1. The 2 QSFP slots, supported by Bluefield-3 DPU, provide 400G/800G ports for high-performance TCP/storage network interconnectivity, forming the front-end network proposed by NV.

b. The 4 OSFP slots, with CX7/CX8 800G/1.6TB ports, support the GB200’s external expansion using RDMA network communication, constituting the back-end network proposed by NV.

Due to design architecture, transmission costs, and chip capabilities, NV currently provides a pure NVLink networking solution for a maximum of 576 GPUs, equivalent to 8 GB200 NVL72 units. For further expansion of AI training/inference clusters, RDMA networks are required. NVLink 5.0 achieves a 100GB/s bandwidth per GPU, with 18 connections per GPU, totaling 1.8TB/s bandwidth. RDMA’s current fastest single port rate is 200GB/s (1.6Tbps), which does not match NVLink’s speed.

Power Configuration

Overall Rated Power Consumption: The system has an overall rated power consumption of 120KW. It is configured as 2N with 4+4 (or 4+2) power shelves, each supporting 33KW. Each power shelf can accommodate six 5.5KW PSU units, providing 5+1 redundancy.
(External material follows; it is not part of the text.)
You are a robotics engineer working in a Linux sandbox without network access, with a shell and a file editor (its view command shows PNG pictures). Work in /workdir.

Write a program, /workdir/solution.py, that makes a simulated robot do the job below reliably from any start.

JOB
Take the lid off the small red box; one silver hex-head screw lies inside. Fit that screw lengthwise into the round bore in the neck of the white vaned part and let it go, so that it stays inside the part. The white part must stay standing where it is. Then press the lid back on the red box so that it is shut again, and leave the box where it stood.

Power Shelf Specifications: The power shelves utilize OCP’s ORv3 HPR power shelf, boasting over 97.5% power efficiency, thus reducing power losses during the AC-DC conversion process. Additionally, it uses 48V/50V low-voltage DC output for each slot, which offers lower power transmission losses compared to the traditional 12V output.

Rack Input Power Standard: The rack input power conforms to OCP’s ORv3 HPR standard, with an AC input of 415V. Each slot is directly connected to the rack’s busbar via hard connections.

AC Input Configuration: On the AC input side, the system uses ORv3-defined 7-pin connectors. The diagram below shows two different connector standards (left for North America, right for Europe). Based on the power shelf’s 33KW support, each input likely adheres to a 125A breaker standard.

Upstream AC Input Connections: The upstream end of the AC input uses standard industrial connectors, compliant with IEC 60309-2 standards and rated IP67. These mobile industrial plugs support a 125A breaker. Depending on the phase voltage, you can choose between 3-pin 125A or 5-pin 125A configurations.